Mas então, perguntará o leitor, a que propósito vem este texto e, em especial, o seu título? É que eu quero distinguir quem, com naturalidade, transitou para a direita democrática, mais ou menos conservadora ou liberal, e aquele núcleo de figuras que, não apenas fizeram essa deriva, mas que hoje se abespinham num novo e ácido radicalismo, numa fúria escrita ou vocal constante contra toda a esquerda, desde logo contra aquela onde empenhadamente começaram o seu percurso político ou a que evoluiu para registos mais moderados, nomeadamente na área socialista.
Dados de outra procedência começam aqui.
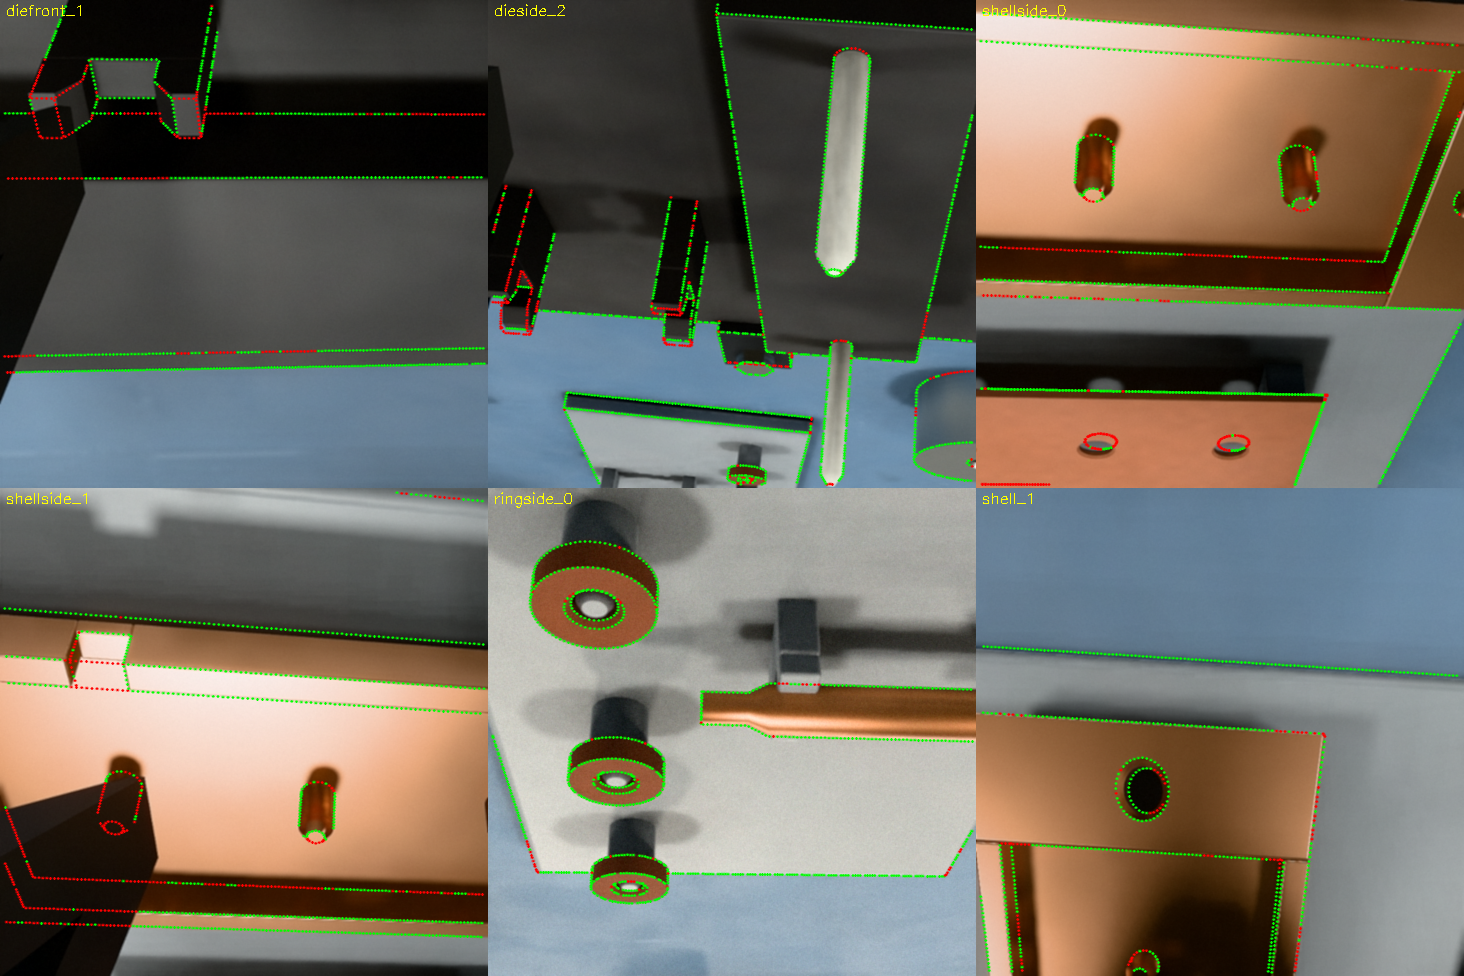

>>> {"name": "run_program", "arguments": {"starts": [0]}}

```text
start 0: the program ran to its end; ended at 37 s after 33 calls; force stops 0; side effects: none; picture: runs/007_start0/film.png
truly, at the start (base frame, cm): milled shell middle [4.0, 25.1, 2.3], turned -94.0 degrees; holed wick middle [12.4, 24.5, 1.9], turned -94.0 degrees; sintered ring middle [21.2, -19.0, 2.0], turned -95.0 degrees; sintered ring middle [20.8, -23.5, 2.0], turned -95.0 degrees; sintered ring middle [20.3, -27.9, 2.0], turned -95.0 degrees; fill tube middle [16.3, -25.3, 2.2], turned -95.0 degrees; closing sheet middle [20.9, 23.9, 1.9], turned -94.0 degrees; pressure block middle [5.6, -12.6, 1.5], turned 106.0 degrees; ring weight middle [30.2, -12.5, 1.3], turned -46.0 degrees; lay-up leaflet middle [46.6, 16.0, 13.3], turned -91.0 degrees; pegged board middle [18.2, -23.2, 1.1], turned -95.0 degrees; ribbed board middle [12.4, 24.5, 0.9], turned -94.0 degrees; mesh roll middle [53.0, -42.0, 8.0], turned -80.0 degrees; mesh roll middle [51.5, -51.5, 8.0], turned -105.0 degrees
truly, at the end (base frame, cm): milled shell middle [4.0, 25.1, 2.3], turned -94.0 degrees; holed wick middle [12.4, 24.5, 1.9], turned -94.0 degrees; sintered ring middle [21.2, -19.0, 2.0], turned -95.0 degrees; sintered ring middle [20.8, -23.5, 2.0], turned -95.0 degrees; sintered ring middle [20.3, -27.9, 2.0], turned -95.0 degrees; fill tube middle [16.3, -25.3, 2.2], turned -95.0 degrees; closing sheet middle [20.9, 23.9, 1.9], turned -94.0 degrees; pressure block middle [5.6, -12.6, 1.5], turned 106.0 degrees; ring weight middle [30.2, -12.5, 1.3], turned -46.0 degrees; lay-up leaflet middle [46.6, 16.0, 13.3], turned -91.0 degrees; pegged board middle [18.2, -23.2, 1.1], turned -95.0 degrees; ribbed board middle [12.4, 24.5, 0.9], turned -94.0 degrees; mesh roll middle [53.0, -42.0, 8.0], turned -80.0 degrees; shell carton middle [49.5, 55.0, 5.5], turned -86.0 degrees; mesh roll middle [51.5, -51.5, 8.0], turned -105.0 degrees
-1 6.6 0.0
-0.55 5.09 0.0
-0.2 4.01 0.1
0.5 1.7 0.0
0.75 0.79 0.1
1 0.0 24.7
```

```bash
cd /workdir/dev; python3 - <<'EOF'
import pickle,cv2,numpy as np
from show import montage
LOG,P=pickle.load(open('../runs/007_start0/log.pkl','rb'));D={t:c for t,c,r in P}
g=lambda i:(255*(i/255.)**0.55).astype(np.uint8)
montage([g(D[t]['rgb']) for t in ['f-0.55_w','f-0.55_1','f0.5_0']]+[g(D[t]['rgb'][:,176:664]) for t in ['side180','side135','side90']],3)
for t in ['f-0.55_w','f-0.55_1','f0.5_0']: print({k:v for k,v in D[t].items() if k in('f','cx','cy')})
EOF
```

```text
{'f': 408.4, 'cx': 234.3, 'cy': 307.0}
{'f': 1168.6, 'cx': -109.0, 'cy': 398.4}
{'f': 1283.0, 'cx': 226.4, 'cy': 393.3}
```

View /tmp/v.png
Esses são os tais “arrependidos”! Eles falam hoje da esquerda, em cujas catacumbas radicais estiveram e prosperaram nesse tempo, com uma espécie de assumido asco, com a falta de pudor com que um divorciado revela segredos de alcova de quem com ele se deitou. São cáusticos para com os antigos amigos que os não seguiram, têm o zelo feroz dos recém-convertidos, são os cristãos-novos do conservadorismo radical. Alguns tentam passar mesmo o rubicão filosófico, adotam, com fervor, os clássicos que em tempos zurziram, ficam extasiados perante os novoS “amanhãs que cantam” (agora os do liberalismo), bebem à pressa (é que eles já não vão para novos...) os teóricos que fazem as delícias de algumas “business schools” e da filosofia política que se ensina onde nós sabemos, amen!
Com o PSD caído nas mãos de Rio, com Passos Coelho em casa, com Marcelo imprestável para o seu projeto, com a “troika” que era a sua esperança posta com dono, com as agências de “rating” a parecerem ”feitas” com a Geringonça, com o diabo atrasado e Bruxelas a sorrir ao país, esses “arrependidos”, angustiados e deserdados do futuro, hoje mergulhados, de forma melancólica, em “blues” de alma que lhes atazanam o sono, estão agora a aproximar-se, ainda a medo, do que lhes chega do Chega, mas ainda não se decidiram se vale a pena ou não investir no Chicão.
Eles vão observando. Nós vamos topando-os.